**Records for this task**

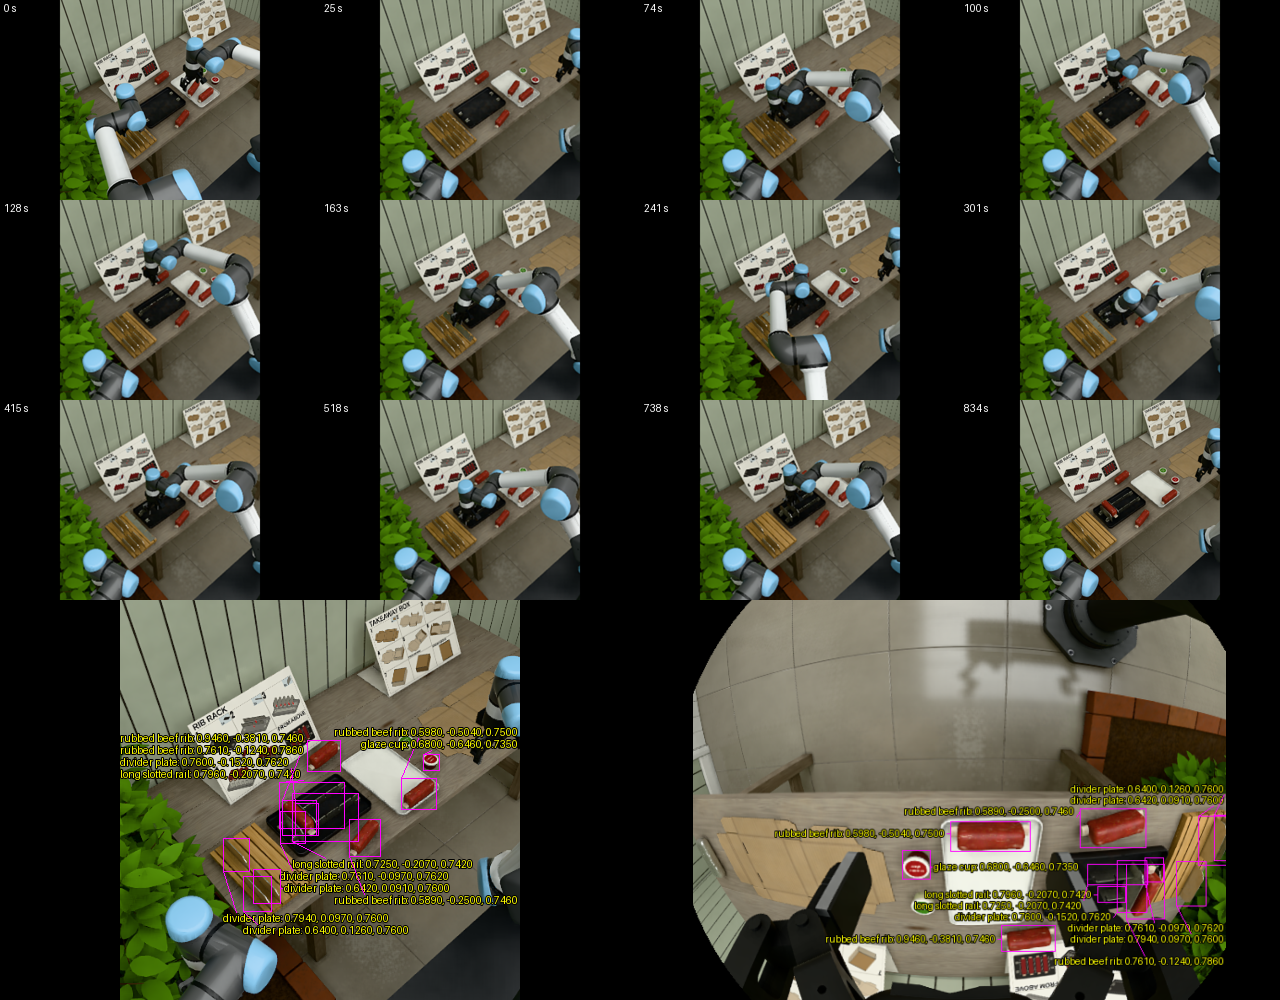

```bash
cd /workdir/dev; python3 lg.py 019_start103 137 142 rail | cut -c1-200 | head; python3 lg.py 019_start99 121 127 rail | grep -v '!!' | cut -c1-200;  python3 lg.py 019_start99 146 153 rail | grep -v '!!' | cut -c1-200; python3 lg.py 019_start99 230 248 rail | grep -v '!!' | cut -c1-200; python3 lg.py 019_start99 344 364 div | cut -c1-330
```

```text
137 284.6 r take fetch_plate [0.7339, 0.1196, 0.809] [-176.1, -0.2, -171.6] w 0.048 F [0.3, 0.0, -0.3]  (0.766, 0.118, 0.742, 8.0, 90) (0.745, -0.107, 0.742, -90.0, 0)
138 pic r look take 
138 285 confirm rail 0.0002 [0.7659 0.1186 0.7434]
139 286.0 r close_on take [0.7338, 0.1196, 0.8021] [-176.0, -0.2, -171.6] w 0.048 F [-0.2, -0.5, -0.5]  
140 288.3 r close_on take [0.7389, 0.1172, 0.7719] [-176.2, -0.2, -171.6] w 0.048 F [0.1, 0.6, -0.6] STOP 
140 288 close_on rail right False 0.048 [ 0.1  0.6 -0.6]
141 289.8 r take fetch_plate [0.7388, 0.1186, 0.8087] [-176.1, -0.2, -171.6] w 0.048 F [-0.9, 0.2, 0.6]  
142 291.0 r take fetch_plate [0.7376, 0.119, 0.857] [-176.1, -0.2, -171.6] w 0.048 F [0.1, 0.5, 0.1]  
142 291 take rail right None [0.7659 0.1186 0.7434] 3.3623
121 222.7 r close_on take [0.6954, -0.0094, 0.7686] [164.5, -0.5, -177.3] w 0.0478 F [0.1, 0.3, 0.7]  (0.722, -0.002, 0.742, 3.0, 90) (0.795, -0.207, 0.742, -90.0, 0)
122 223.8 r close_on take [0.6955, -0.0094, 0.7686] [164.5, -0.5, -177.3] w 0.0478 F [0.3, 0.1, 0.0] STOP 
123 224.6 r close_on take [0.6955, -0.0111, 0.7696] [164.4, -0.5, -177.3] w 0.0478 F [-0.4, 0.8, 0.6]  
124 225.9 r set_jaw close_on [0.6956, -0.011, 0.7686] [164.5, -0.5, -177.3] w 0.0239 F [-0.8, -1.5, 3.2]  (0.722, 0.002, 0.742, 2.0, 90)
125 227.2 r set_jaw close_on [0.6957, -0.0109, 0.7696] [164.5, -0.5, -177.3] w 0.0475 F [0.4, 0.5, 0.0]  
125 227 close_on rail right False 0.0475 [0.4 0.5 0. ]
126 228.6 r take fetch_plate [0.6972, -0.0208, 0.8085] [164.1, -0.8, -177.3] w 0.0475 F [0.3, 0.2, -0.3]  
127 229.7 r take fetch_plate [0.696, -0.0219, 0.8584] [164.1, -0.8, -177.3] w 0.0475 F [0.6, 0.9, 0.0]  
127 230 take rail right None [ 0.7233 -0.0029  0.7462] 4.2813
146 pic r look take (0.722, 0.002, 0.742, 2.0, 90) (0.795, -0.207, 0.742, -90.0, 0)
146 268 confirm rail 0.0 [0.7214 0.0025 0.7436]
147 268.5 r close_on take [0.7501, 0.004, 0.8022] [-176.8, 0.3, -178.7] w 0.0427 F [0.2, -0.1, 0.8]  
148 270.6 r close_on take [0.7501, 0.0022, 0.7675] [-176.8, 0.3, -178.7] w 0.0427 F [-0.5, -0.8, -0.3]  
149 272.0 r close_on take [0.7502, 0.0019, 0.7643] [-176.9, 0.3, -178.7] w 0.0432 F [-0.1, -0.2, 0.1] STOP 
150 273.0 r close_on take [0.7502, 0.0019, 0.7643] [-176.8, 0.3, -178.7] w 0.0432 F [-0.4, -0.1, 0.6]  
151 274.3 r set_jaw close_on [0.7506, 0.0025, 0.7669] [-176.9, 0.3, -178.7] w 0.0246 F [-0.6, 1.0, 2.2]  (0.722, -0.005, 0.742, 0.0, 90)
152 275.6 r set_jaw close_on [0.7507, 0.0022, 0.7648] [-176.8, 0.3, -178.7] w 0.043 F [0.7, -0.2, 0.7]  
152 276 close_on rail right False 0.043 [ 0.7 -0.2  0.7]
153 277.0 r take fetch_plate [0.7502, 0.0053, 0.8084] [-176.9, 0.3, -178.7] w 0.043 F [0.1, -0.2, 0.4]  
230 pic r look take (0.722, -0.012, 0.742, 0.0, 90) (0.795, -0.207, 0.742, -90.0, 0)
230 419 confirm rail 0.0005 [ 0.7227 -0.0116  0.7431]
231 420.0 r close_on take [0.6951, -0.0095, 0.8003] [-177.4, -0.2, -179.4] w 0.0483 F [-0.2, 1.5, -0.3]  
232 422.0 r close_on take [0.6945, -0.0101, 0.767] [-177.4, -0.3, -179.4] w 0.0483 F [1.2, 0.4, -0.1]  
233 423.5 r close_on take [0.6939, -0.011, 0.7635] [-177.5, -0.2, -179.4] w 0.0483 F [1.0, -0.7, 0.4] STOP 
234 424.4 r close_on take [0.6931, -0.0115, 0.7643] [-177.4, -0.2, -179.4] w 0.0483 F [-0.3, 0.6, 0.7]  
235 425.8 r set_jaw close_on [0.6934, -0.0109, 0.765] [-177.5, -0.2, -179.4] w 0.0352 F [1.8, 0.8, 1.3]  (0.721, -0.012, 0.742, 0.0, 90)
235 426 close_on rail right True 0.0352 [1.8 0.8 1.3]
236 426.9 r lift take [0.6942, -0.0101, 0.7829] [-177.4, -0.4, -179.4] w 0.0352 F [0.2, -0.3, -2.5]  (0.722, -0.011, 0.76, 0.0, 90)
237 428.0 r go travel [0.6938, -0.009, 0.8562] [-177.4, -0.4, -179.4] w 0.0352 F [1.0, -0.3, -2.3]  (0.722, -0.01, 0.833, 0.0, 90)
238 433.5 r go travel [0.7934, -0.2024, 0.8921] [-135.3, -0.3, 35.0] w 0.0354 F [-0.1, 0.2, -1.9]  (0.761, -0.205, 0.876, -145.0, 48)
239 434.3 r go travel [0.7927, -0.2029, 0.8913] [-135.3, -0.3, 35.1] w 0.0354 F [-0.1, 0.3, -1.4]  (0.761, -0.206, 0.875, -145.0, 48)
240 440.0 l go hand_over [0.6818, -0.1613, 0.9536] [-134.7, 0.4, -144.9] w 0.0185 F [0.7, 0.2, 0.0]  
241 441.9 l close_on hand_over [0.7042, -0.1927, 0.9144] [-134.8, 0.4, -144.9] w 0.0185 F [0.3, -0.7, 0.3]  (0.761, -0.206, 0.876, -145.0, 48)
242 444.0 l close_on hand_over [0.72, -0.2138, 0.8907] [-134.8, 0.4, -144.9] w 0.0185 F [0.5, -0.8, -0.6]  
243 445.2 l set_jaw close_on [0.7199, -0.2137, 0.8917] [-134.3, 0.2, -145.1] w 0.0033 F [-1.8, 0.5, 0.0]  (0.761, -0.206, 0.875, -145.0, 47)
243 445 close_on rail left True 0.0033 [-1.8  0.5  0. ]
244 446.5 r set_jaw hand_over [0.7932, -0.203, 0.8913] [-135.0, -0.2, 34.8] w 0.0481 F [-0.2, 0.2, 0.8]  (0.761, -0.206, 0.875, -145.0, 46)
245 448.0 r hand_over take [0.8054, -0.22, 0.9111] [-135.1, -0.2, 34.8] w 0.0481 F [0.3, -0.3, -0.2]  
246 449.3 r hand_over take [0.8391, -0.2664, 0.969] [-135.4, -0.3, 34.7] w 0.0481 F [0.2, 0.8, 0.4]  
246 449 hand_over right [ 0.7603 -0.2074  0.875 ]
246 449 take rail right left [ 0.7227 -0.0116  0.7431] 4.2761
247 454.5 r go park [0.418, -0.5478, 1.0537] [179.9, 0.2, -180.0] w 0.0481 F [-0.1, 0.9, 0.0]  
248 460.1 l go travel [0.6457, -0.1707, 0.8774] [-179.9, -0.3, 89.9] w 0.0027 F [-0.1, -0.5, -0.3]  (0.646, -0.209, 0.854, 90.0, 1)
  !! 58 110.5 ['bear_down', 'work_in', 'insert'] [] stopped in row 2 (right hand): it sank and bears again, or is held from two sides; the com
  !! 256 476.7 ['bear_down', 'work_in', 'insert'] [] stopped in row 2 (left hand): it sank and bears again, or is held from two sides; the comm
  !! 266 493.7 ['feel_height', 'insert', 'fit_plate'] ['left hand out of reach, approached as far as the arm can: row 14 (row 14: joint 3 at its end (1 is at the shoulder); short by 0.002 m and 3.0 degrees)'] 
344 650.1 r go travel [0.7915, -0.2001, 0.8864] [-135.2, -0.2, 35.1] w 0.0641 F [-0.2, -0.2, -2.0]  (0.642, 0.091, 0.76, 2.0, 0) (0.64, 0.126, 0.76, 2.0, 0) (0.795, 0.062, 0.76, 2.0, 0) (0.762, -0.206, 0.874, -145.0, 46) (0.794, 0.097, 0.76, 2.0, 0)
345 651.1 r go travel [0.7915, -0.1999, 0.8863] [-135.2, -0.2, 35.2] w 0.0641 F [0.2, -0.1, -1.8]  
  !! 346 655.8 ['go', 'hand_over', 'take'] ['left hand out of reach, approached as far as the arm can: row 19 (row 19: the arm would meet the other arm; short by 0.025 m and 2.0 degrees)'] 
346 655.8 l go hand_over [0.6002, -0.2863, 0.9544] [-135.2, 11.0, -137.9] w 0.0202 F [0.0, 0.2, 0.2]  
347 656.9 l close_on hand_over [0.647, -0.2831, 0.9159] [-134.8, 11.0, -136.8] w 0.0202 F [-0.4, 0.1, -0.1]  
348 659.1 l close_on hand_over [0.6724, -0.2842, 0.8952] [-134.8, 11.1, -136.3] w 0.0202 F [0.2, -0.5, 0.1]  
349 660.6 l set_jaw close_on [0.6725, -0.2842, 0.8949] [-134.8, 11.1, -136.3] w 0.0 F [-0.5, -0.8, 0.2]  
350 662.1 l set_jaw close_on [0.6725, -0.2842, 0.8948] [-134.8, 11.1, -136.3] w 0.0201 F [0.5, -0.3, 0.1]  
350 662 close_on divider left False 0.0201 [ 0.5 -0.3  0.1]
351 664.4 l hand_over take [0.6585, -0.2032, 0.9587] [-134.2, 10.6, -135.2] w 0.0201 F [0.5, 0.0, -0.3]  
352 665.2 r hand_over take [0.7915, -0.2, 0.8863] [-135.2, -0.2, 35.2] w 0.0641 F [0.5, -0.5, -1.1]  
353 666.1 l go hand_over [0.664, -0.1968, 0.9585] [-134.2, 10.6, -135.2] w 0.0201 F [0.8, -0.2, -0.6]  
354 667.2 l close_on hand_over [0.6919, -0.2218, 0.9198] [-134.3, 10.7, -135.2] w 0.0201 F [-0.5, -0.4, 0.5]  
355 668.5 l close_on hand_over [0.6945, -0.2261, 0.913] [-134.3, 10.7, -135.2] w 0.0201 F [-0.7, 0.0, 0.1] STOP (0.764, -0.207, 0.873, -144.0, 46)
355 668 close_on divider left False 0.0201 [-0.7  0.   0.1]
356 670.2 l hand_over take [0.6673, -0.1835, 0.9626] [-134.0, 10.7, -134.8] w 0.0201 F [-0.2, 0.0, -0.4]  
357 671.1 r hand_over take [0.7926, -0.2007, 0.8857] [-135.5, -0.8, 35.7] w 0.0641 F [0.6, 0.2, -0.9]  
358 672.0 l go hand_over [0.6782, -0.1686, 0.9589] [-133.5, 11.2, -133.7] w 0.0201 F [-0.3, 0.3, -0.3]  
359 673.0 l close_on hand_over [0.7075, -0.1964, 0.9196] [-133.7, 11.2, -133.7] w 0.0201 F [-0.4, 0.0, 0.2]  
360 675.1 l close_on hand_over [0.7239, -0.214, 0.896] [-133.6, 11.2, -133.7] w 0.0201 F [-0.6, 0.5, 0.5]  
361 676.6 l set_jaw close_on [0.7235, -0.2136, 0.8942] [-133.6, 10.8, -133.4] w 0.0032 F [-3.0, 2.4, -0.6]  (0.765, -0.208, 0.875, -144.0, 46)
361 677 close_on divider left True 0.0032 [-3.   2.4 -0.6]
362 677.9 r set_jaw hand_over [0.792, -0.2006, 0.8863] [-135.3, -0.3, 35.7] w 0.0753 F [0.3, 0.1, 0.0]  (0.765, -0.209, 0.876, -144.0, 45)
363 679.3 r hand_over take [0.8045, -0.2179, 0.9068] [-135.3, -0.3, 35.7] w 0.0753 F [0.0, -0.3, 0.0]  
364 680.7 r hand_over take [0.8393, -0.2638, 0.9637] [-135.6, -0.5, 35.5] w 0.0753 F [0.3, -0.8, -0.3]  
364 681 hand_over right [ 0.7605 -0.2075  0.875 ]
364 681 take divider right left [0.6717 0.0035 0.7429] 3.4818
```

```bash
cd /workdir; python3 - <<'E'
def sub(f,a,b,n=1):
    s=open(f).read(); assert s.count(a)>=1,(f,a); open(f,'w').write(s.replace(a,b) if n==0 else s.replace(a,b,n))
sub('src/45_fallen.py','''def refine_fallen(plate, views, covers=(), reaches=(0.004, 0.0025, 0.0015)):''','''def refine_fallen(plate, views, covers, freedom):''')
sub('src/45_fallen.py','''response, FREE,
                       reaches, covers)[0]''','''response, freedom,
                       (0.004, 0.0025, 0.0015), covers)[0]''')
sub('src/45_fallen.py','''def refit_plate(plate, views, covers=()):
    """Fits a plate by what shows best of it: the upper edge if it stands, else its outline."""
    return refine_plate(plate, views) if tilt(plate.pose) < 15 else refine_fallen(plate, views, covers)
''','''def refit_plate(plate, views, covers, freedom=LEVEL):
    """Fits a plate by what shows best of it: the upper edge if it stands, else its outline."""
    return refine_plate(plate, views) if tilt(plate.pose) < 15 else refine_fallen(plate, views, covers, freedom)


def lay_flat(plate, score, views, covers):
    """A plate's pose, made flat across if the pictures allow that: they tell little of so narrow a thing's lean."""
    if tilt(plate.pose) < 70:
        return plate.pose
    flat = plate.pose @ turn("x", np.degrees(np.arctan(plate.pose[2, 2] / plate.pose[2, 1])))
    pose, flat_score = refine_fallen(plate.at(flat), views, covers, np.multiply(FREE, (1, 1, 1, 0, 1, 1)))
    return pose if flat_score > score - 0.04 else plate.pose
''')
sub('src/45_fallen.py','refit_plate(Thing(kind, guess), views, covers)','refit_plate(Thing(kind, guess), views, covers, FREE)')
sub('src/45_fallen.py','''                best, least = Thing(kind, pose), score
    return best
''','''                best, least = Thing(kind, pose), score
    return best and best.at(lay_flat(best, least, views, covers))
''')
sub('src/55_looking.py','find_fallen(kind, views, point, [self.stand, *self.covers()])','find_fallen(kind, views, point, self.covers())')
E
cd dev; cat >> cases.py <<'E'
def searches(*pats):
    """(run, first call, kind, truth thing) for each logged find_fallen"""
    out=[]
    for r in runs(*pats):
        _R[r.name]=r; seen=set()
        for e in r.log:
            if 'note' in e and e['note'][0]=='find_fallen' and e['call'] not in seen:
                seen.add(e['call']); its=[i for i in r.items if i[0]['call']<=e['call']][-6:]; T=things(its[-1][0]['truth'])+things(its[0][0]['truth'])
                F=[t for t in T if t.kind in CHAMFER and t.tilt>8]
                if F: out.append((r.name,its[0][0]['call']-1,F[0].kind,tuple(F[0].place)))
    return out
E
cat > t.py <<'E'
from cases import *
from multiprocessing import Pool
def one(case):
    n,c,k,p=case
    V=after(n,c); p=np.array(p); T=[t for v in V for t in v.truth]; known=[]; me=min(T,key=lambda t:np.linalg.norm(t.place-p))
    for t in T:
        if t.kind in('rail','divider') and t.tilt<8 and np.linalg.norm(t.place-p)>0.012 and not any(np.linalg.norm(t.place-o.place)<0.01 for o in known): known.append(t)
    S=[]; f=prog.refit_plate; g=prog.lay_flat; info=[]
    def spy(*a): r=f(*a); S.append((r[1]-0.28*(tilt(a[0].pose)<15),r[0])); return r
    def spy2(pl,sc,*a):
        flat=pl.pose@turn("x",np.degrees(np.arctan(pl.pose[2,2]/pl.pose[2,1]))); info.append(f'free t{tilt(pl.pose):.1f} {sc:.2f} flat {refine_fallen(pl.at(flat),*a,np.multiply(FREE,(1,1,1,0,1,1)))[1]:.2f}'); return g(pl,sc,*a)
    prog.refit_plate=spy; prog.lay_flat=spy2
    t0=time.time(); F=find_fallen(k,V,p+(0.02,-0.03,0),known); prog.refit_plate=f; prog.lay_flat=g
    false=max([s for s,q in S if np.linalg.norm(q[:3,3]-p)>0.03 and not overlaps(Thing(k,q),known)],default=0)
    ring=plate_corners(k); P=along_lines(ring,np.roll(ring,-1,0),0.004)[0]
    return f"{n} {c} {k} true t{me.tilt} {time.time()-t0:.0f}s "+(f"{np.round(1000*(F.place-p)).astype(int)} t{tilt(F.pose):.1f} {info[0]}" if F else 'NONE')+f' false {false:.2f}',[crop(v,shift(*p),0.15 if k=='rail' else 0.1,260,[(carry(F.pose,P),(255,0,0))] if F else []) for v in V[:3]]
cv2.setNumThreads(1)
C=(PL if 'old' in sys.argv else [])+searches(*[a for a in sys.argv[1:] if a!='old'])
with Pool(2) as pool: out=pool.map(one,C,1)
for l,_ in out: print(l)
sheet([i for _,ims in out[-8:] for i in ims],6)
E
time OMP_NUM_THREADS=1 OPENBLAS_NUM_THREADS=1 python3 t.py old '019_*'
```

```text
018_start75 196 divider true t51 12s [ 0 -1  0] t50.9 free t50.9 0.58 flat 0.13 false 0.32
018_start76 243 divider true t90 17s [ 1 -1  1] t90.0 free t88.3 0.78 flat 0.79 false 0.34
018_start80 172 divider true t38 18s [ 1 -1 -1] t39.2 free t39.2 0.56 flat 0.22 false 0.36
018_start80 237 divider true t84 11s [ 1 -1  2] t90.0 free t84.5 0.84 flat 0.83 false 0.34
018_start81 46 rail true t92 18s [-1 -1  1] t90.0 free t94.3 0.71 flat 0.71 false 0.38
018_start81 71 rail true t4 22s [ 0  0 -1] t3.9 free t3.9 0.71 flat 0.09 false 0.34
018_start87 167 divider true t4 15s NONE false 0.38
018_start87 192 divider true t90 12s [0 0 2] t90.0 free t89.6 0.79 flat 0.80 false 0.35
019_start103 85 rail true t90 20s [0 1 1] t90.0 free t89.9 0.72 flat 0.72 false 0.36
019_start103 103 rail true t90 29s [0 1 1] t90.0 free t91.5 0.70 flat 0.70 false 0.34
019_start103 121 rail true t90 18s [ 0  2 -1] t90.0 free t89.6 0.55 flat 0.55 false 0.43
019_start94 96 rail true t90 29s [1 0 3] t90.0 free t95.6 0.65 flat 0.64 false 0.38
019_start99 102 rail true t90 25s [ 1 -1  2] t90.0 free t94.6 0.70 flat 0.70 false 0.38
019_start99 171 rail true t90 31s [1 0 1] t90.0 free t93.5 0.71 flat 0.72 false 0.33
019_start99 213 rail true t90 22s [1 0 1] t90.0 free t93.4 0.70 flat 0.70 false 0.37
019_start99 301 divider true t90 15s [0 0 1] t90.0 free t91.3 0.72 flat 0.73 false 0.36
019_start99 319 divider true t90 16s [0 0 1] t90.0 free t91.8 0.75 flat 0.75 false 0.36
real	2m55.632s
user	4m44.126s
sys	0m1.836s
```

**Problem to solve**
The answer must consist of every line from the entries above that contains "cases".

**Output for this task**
cd dev; cat >> cases.py <<'E'
from cases import *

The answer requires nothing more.